Brighton Energy Limited
- Company type: Community Benefit Society
- Industry: Renewable Energy
- Founded: 15 November 2010
- Headquarters: Brighton, England
- Key people: Will Cottrell (Chair); Damian Tow (Secretary);
- Revenue: £408,464 (2022)
- Total assets: £3,174,191 (2022)
- Total equity: £3,017,386 (2022)
- Members: 604 (2022)
- Number of employees: 3 (2022)
- Website: brightonenergy.org.uk

= Brighton Energy Co-operative =

Brighton Energy Co-operative (BEC) is community co-operative based in Brighton, England that exists to promote, build and run renewable energy projects in its locality. These include mainly the provision of solar photovoltaic systems onto school, community, municipal and industrial sites, plus also electric vehicle charging points and environmental education programmes in nearby schools.

.

Since its formation in 2010 the co-operative has raised over £3m in small scale investments from its 600+ members through community share and bond issues to fund the installation of the systems.

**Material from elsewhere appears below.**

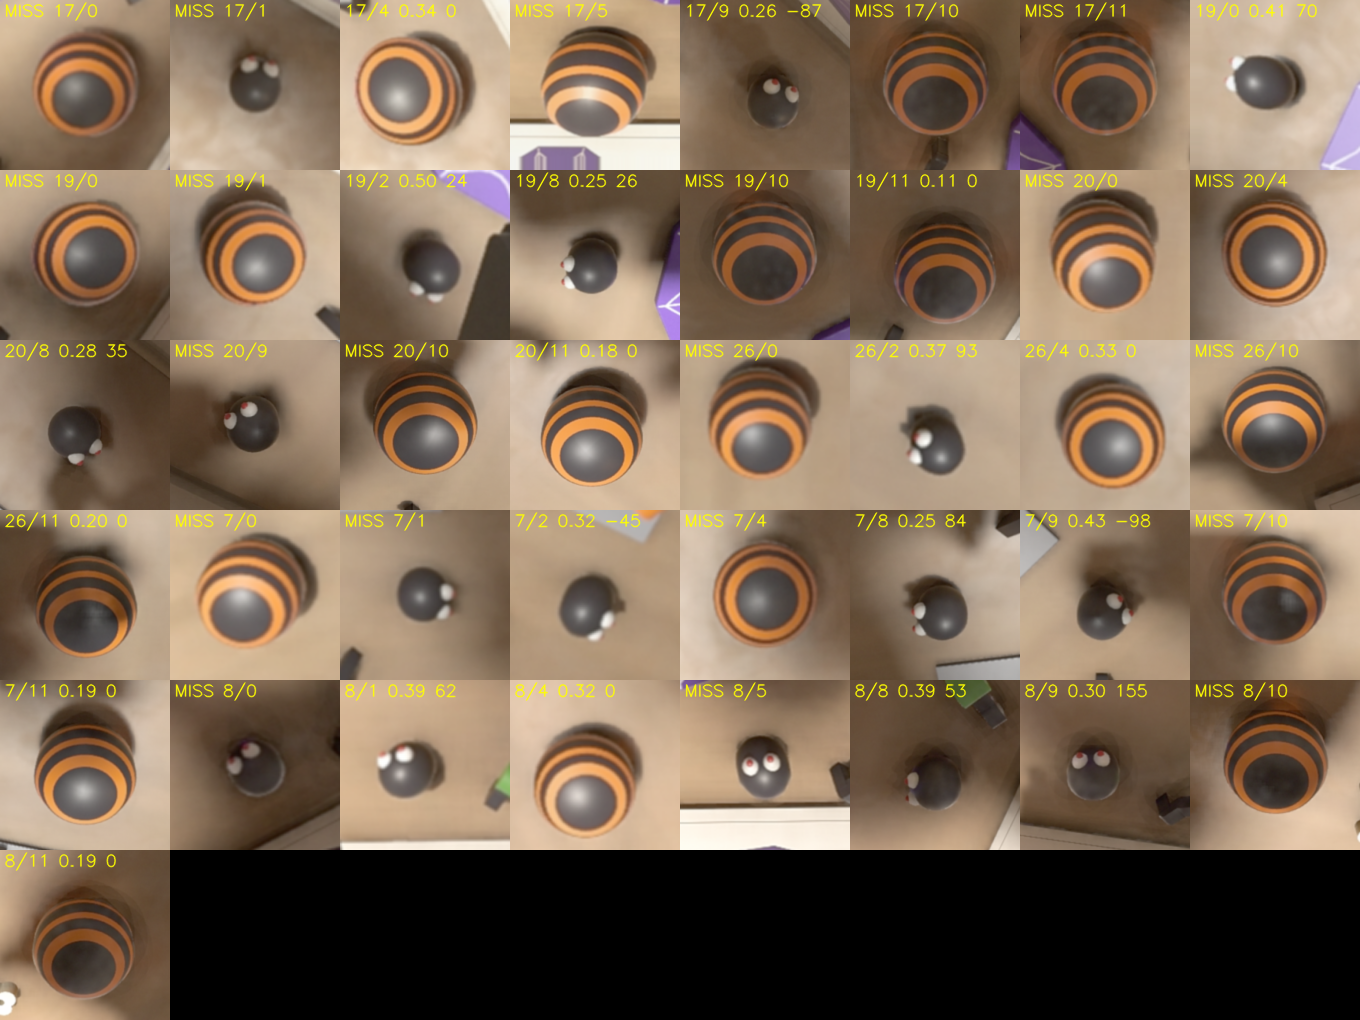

Recently BEC has introduced and administered a grant programme for participating local SMEs to install solar PV schemes onto their business premises.

The solar arrays produce low-carbon electricity which attracts Feed in Tariff payments, and creates income by exporting some of the power to the National Grid, with some being sold directly to the sites hosting the equipment.